Glare, eyes so red, king face must be hot.

Orders, shouted to princes and generals, and all of goblin army. Is time, king say, we find human and finish fight. Either human David be die, or goblin army tear apart near village.

Goblins run this way, goblins run that way, but ... Kursk, still not done?

"King. Hear last words Gukka tell, not sure Kika hear. Gukka say, 'Kari still alive'."

King stand suddenly, mass of goblin male, stomp on ground, make whole cave shake.

"Kill human! Kill Kari! Kill Kika! Kill all in way! Ready war attack!"


PoV: David.

Nononononoooo! Wait, waitwaitWAIT!

Backup bub. BAAAAACK UUUUUP bub.

Not just ... not merely just for me cleaning and cleaning and fixing the things here, being the reason for Luria's relief. But. More.

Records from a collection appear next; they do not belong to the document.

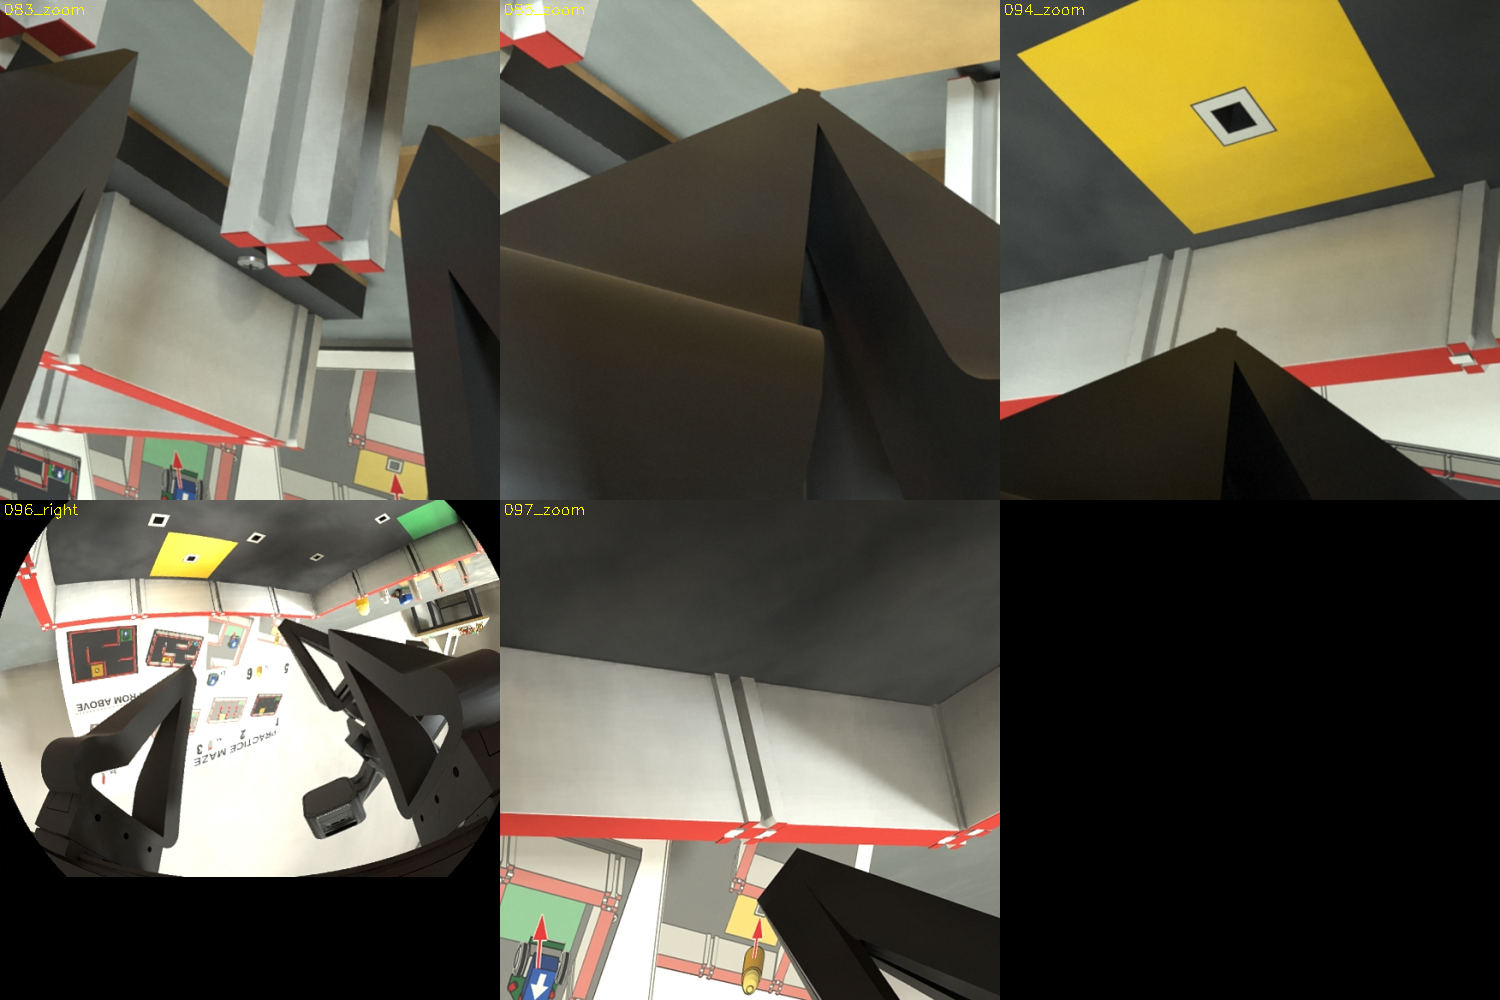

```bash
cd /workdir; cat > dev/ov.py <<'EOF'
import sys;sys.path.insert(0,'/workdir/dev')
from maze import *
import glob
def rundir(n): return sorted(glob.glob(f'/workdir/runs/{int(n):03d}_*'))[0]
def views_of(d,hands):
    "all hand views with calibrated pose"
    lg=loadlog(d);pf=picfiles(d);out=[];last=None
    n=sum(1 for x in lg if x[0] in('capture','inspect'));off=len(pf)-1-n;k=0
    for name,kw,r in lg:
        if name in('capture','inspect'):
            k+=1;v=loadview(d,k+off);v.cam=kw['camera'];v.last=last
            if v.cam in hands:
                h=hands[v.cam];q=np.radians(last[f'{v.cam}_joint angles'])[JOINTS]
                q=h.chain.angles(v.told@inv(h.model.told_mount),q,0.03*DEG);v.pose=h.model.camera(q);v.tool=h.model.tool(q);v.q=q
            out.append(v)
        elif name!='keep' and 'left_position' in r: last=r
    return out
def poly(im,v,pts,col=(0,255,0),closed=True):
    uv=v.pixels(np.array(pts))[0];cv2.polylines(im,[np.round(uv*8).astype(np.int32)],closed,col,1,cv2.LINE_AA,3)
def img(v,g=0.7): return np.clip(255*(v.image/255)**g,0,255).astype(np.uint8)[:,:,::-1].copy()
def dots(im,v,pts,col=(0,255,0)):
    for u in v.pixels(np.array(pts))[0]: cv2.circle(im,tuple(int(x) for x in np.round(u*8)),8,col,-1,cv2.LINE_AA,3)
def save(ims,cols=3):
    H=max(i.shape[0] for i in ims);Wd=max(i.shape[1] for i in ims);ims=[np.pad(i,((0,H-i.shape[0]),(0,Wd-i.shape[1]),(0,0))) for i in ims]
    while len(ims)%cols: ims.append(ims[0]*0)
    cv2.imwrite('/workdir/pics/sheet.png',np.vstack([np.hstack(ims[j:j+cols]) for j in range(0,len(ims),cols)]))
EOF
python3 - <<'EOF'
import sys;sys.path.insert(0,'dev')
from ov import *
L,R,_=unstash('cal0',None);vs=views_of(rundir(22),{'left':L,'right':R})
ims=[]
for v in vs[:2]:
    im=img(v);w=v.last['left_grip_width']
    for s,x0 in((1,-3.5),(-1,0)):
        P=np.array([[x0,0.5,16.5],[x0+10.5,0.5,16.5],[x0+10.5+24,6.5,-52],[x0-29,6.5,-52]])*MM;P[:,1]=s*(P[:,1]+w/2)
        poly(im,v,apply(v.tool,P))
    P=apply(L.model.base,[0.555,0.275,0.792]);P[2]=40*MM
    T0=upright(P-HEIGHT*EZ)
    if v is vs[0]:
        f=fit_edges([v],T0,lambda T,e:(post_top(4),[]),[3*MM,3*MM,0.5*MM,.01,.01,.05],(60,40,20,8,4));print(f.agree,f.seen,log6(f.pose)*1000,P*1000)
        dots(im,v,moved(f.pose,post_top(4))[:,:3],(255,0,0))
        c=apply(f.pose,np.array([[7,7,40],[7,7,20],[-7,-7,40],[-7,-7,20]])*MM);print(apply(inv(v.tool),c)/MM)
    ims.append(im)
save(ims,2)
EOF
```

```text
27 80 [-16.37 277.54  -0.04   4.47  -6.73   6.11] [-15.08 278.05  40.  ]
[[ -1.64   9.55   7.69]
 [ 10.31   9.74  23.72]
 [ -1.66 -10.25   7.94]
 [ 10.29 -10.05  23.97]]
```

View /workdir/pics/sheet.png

Let's think about things, deeper than this. For the real picture of things from before, I'd like to ask Luria for how long this domain existed, how much had this space been developed, before the sudden slide. How much would have been 'sold off' or traded for a few DP here or there, just to get by, or-

What, what's the real reason for a 'negative DP income' ... huh?

I mean, like, what the hell happened, either to deities in general, or to Gabi personally, or to her space here, or to the world, or to the people in it.

But.

Can I trust Luria's answer.

N,

no.

Maybe not. At least, not entirely.

I sigh ... and sigh again.

Debugging a deific system, of someone else's creation and design no less, was not something I'd ever think myself capable of doing ― but no less necessary, before we go on here. Lines of code are lines of code, no matter whether the hand who wrote them were a deity or a mortal. As long as the code followed some programming language syntax ... even I could in time make the same systems the other deities had.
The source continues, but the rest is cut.